You ae limiting the list to those things, once it is there, the imagination kicks in. In 1994, most of us thought the web would be like Time's Pathfinder, oh how we under estimated. Trash trucks monitored, traffic flow monitored. There aren't better ways to do these things in smaller cities. You should get out to the heartland sometime John. The country isn't like the Bay area, there is a whole big world out there and not all of it is close to the high tech areas of the Sillycon Valley.

Who do you think the government is, take a look in the mirror. In smaller towns we not only know the mayor, we went to school with him and our kids play with the town councils kids. We are particularly local government. My state house member lives in the next block from me. The Junior US Senator's from my state's little borther and I used to paly poker together in college. In smaller places we actually know these people and they in fact are us.

Quite right, and nothing wrong with taxes buying a useful service and piggy backing on cheaply provided wireless.

Spoken like someone who has not had the kids sent home with assignments to look things up on the web.
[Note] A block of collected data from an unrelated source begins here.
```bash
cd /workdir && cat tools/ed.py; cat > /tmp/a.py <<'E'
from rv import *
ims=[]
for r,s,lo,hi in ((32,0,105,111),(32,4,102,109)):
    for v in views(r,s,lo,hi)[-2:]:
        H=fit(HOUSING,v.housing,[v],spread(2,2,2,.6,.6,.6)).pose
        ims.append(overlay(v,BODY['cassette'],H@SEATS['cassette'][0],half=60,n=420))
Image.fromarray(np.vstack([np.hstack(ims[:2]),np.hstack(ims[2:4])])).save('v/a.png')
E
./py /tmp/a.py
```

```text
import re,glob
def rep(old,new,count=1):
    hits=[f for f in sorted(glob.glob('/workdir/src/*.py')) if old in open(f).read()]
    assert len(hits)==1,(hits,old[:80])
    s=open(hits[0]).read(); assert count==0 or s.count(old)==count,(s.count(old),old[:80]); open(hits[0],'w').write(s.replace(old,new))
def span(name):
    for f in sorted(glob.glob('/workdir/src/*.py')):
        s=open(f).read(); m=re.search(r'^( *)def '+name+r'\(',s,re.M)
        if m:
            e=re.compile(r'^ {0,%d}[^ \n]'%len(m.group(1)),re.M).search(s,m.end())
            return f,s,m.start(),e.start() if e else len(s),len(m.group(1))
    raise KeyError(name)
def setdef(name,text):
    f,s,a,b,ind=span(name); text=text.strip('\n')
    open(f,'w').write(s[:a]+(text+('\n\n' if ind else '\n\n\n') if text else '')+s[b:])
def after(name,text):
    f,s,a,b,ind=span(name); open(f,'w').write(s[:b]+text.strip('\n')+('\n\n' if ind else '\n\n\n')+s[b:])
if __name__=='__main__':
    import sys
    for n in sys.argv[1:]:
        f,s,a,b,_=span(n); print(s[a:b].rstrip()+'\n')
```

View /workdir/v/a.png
A lot of parents will disagree with you on that one. But hey if dial-up works for you, more power to you (oops you aren't on dial up I see, oh well)

Servvice is using the products of the R&D, surprising how narrow and small your world seems to be in reality. You need to broaden your horizons, get out more...

You haven't explained as your examples in previous poists actually suggest you have little understanding of communism in the first place, you just toss out the term in knee jerk ask. The commons are precisely an area where government should be involved making sure ALL are allowed to take advantage instead of the elite few.

Except government according to your theory.

The point is, it is decidely NOT cheap.

-- as a result of competition, not government

Without government interevention, there would be no Internet.

fundamentalism, fundamentally wrong.

Reply to
Rico

What compition in the first place, you have two players where I live for Internet access, BellSouth and Charter (Paul Allen's cable company). That is it. There are those who try to lease bandwidth from BS and resell it, but they have to scramble like crazy to work around the obsticles BS puts up to weaken their postion as resellers. Now if there were REAL compition, that would be one thing, but the phone company and the cable company are shielded (by government) from real compition. Can't just willy nilly string wire and put up new poles in my state. So at best you have to buy bandwidth from the monopolies. The problem BS is trying to head off is compitition they know they can't really compete on a level playing field.

fundamentalism, fundamentally wrong.